“杨明天,交代一下吧,这下可是人赃并获。”
叶知秋打开笔记本,了然地看向对面铁椅中状似猪头的男人。
“没什么可交代的,愿赌服输,我中了你们的计中计被抓了,我服气。”
说着,杨明天丝丝的吸着凉气,好像这样就能缓解伤口牵扯带来的剧痛。
“杨明天,我们的同志现在就在你家屋后的那间操作间,里面有什么东西不用我提醒你吧?你现在一味的抵抗还有什么意义呢?”
叶知秋放下手中想要做记录的笔,十指交叉放在桌面上,歪头看着男人。
“我从来都没有否认我做的那些事情,只是你们本事不济,查到现在才查出来而已,切~”
杨明天有些轻蔑的扫了眼对面的叶知秋,眼神漫无目的的开始在房间中晃荡。
“你!”
叶知秋刚想倾身上前争辩什么,胳膊便被一旁的林韩松拉住。
“杨明天,你这么自傲,怎么到头来混成这副鬼样子?”
一句都没有提及案子,林韩松开口的第一句话却让男人彻底破了防。
只见杨明天一双老鼠眼猛地看向林韩松,阴森的眼神仿佛马上就要将林韩松生吞活剥了一般,“你知道什么,我只不过是没有赶上好时候而已,我只不过是运气不好而已!”
杨明天有些歇斯底里,冲着林韩松喊着,手臂砸的铁椅铮铮作响。
“所以你就对那些手无缚鸡之力的弱女子动手,来发泄你心中的不满?你怎么不敢杀男人呢?”
林韩松脸上满是嘲讽,“哦~是怕被人家反杀了吧?你个孬种!”
林韩松从牙缝中挤出最后的几个字,语气中满是鄙夷,叶知秋也压抑不住心中的愤怒,低声啐了一句,“窝囊废!”
谁知,叶知秋话音刚落,刚刚还很是高傲的杨明天就像是被人踩了尾巴,声音顿时大了起来:“你说谁是窝囊废?你这个臭娘们,老子整死你?!”
杨明天的情绪彻底失控,他使劲扭动着身子,试图将手脚从铁椅的镣铐中抽离,连身上传来的剧痛也完全不顾,疯狂的样子让所有人都有些措手不及。
“这不是条疯狗吗?!”
匆匆赶回来站在隔壁隔着单面镜观看审讯的陆沉指着癫狂中的杨明天跟一旁的其他同事吐槽道。
“为什么这么听不得这个词啊,杨明天?”
林韩松大声打断了发疯的男人,“是因为是你人生的真实写照?”
“才不是!我生活的很好!”杨明天大声反驳着。
“父亲打压,媳妇出轨,经济拮据,被人嘲笑,你管这叫生活的挺好?”林韩松将走访的证人证言一一甩在杨明天面前反问道。
“不是这样的,不是这样的……”
杨明天快速瞄了一眼手中的材料,整个人彻底崩溃,他将材料撕了个粉碎,将头深深埋到双手之间,嘴里不停地否认着。
叶知秋还想再说些什么,却被林韩松制止,他坐回座位,两个人就那么静静地看着对面的杨明天发疯,直到男人筋疲力尽……
“杨明天,憋了这么多年都找不到人说说心里话,现在死到临头了,你还不打算说点什么?准备带着你那些不如意去地底下再做个憋屈鬼啊?”
林韩松倚着椅背,笔尖在手指间快速翻飞。
“我……”
沉默许久,杨明天终于开了口,只是话到嘴边,他却再次停了下来,不知道想到了什么,杨明天自嘲的冷笑一声,“我承认人都是我杀得,至于作案动机,就是看他们不顺眼。
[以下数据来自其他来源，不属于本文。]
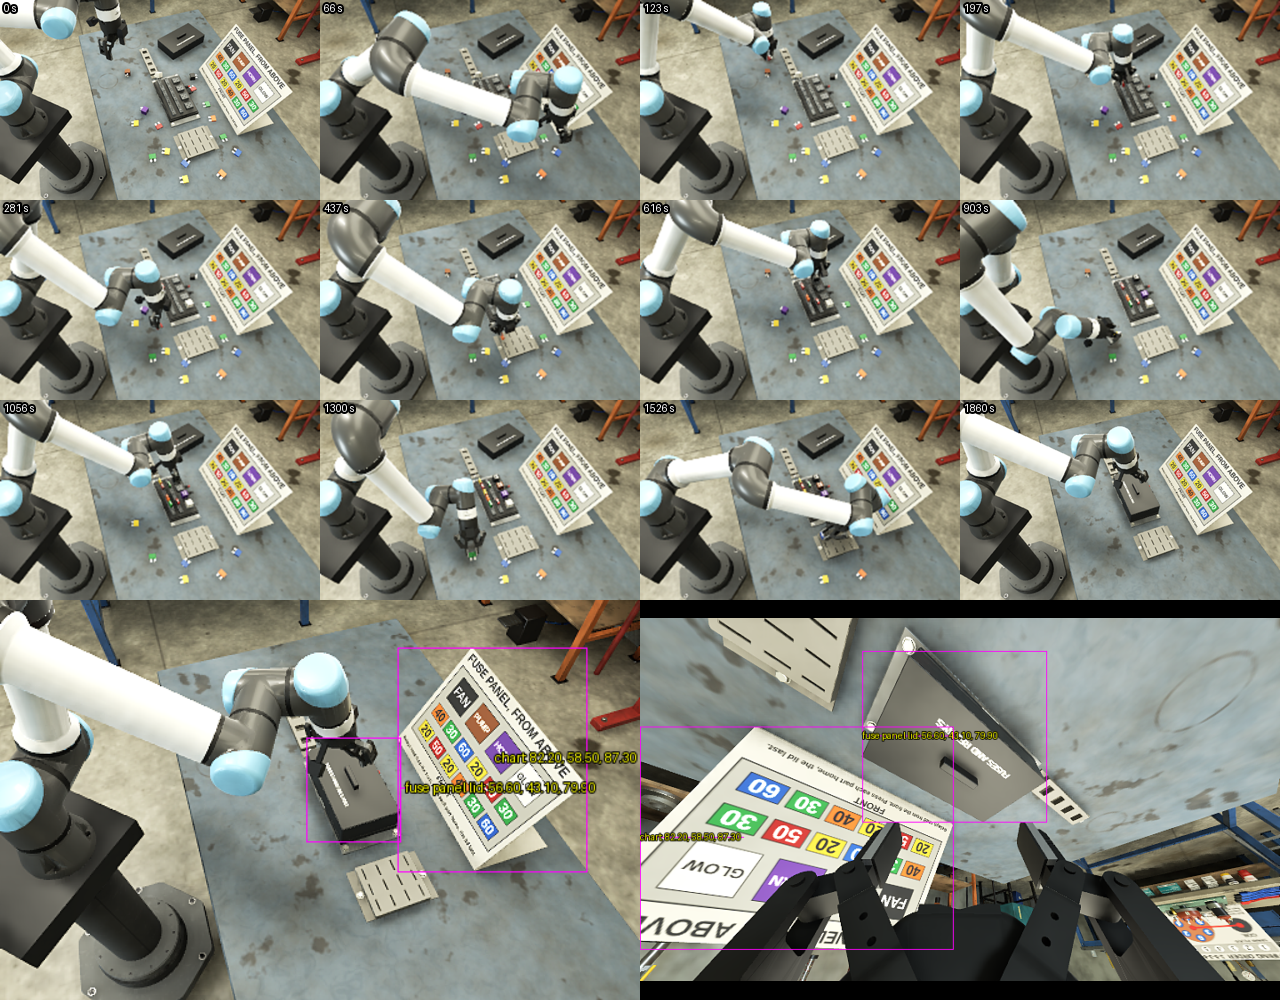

”
“杨明天,你老实点!”
叶知秋终于忍不住,看着眼前男人无赖的样子,胸腔被怒火蛰的火烧火燎般的疼。
“我很老实,”
杨明天满脸严肃地看了看林韩松与叶知秋,“我杀第一个人应该得是在五年多之前了吧,我记得好像是个年龄不大的小姑娘。”
杨明天的眼神变得有些空洞,好像回味着当初作案时的快感。
“那天晚上,我媳妇,那会还是我女朋友,在我家待了挺长时间,我们一家人商量结婚的事,
本来吧,我其实心里面是挺高兴的,可把我媳妇送走,躺回床上就不知道是怎么回事了,我是翻来覆去的睡不着,这个胸口啊就觉得憋得慌……”
杨明天用手指着左胸,跟林韩松他们描述着那晚他的奇怪感觉。